According to Leon Trotsky, Futurism was a protest “against the art of petty realists who sponged on life”, and in 1938, Trotsky, along with André Breton and Diego Rivera published Manifesto: Towards a Free Revolutionary Art. Exiled by Stalin, Trotsky then was living in Mexico City, where he looked after pet rabbits, had an affair with Freida Kahlo and dreaded the arrival of Stalin’s assassins, who when they did arrive, were not long about killing him.
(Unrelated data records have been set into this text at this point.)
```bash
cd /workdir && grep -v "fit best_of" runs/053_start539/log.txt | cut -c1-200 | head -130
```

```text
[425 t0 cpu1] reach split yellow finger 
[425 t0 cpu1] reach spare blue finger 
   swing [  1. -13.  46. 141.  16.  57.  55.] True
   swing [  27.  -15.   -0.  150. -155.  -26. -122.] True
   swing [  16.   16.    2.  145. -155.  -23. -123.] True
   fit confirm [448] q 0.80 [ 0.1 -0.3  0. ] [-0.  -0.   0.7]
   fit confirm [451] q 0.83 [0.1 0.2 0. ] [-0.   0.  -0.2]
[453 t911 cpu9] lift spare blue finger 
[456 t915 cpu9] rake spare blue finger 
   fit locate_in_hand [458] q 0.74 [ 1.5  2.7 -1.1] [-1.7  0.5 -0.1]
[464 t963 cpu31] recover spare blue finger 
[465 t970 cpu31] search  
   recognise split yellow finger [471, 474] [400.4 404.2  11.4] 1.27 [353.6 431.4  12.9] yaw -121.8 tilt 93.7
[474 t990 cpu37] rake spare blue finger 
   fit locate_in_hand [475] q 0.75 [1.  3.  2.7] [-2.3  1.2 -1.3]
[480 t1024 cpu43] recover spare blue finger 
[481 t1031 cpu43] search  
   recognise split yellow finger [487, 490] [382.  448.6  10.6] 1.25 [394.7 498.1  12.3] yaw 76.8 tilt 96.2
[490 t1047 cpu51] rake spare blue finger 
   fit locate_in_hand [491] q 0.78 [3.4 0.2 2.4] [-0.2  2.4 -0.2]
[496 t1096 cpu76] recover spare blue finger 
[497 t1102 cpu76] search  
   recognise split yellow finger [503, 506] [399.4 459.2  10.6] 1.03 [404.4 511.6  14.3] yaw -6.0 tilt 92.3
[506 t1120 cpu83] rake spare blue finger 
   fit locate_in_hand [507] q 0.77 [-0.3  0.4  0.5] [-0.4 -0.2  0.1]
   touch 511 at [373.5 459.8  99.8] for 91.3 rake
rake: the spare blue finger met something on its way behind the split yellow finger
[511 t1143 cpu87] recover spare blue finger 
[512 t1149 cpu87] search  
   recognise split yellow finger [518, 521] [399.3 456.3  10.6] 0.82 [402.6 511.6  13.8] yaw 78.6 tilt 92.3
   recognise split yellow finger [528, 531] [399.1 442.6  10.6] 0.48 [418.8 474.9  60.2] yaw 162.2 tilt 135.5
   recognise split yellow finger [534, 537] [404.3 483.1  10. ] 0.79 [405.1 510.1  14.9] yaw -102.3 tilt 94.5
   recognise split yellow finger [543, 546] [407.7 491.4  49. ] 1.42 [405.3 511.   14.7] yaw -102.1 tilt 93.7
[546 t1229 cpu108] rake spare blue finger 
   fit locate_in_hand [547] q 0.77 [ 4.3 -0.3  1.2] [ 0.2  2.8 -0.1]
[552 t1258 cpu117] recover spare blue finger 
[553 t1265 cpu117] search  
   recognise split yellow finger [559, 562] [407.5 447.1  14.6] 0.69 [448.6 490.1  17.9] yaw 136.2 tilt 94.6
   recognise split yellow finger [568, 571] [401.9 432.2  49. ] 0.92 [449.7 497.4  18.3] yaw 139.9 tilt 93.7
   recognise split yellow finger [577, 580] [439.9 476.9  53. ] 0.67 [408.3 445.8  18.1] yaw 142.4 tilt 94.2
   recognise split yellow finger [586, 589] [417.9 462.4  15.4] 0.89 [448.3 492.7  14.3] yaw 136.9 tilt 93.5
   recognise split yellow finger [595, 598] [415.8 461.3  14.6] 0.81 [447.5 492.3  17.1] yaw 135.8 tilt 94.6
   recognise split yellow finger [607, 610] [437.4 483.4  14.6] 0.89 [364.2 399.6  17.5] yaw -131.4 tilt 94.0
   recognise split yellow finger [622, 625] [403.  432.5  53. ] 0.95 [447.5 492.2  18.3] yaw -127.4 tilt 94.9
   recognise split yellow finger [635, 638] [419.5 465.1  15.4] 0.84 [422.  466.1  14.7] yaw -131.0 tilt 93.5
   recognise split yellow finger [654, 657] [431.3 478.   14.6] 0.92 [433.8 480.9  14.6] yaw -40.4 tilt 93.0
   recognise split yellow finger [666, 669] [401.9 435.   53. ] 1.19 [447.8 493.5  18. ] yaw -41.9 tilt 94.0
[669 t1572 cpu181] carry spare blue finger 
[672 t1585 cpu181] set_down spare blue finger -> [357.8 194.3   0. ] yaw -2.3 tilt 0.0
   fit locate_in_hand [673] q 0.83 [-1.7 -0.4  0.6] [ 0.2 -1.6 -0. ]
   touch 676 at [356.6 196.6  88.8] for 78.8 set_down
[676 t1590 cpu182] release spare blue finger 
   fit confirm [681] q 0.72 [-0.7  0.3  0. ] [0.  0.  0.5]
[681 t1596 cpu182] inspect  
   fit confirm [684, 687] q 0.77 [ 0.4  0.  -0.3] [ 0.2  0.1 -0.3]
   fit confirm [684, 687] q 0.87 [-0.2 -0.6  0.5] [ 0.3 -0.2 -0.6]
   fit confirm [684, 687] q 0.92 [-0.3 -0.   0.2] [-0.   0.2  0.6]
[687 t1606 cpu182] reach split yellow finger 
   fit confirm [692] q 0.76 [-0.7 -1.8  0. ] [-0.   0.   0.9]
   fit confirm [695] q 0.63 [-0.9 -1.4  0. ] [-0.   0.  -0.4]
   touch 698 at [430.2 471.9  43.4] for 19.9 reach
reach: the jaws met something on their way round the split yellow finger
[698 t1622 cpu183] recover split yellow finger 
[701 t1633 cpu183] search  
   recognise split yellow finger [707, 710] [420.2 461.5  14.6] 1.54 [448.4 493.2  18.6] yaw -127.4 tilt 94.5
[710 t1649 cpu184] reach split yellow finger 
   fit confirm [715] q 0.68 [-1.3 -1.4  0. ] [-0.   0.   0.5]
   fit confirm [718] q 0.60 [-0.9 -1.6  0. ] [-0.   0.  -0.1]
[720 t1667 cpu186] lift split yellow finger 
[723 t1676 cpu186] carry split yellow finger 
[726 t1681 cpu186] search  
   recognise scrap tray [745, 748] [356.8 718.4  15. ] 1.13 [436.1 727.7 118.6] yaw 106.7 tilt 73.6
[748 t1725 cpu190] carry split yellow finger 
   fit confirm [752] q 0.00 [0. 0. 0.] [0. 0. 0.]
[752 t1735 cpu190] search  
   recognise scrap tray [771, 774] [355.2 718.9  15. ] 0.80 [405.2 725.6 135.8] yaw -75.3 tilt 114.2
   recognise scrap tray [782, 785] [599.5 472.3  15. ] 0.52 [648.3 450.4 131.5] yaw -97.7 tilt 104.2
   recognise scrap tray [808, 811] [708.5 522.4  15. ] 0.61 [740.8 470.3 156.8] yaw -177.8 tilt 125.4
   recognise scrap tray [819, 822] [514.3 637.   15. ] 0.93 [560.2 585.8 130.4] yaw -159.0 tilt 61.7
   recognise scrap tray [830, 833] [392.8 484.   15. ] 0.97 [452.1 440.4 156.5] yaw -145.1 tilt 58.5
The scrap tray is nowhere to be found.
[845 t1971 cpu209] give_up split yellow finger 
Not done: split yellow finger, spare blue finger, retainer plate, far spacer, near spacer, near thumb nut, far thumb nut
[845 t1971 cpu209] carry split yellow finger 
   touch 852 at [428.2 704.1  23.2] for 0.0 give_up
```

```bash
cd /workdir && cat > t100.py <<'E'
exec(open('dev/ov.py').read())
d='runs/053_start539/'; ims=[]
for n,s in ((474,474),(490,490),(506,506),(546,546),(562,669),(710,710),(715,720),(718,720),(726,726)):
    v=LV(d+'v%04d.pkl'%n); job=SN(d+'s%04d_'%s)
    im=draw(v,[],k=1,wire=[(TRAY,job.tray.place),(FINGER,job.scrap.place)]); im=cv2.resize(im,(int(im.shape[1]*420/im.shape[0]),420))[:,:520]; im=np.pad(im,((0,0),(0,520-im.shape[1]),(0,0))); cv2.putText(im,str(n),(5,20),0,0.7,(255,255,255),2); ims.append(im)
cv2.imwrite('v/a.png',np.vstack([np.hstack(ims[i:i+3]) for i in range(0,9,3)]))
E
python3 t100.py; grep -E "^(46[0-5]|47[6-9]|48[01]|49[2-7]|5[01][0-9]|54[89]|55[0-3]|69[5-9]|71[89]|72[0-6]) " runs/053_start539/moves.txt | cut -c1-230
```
The Second Manifesto of Surrealism, written by Breton in 1929, was not a patch on the original of five years earlier, nor indeed on Salvador Dali’s magnificent Yellow Manifesto of 1928, in which the Spanish Surrealist denounced all art he did not like, not omitting “painters of crooked trees”. The first decades of the 20th century were littered with such manifestos, penned by Apollonaire, Mayakovsky, Huelsenback, Tzara and others. Mina Loy wrote her Feminist Manifesto in 1914, and Kasimir Malevich his Suprematist Manifesto two years later.
These early manifestos, gathered together in a new compilation, 100 Artists’ Manifestos: From the Futurists to the Stuckists, are a reminder of days when artists had fire in their veins and led, rather than followed, fashion. The best of the more recent manifestos are marked by an artistic and poetic vision, although some, unfortunately, can only be described as peevish utterances of suburban intellectuals.
A recent example, issued in 2009 by “the Other Muswell Hill Stuckists”, illustrates the redundancy of the form. Published on the centenary of Marinetti’s manisfesto, the activists of Muswell Hill manage little more than a tired denounciation of the Groucho Club, the Turner Prize and Tracey Emin. At least their manifesto is short.
Less witty, and much too long, is the 2008 Manifesto Towards a New Humanism in Architecture, which does have a point in highlighting the stranglehold placed on new architecture in the UK, and no less in Ireland, by planning authorities and developers, a point echoed in Coop Himmelb(l)au’s 1980 Architecture Must Blaze, and Rem Koolhaas’s Delirious New York published two years earlier.
Some manifestos are works of literature, almost poetry. The painter RB Kitaj celebrated his Jewish heritage in a free-wheeling 2007 Second Diasporist Manifesto, while Takashi Murakami’s The Super Flat Manifesto decried the loss of authentic Japanese cultural identity after decades of Western influence, while also celebrating the fusion between cultures made possible by modern technology.
The film director Werner Herzog’s 1999 Lessons of Darkness is a typically brilliant, rambling, semi-coherent paean in praise of ‘poetic, ecstatic truth’.
These 100 manifestoes, selected and edited by Danchev, Professor of International Relations at the University of Nottingham, provide an insight not only into the great art movements of the 20th century, but also into the relationship between culture and politics.
Danchev is to be praised for including in his compilation a range of South and Central American writers and artists, and the publishers, Penguin Modern Classics, are to be praised for the ring-binding, that both makes the book easy to read, while also evoking a vanished era of Roneographs and pamphlets fluttering from windows down into crowded streets.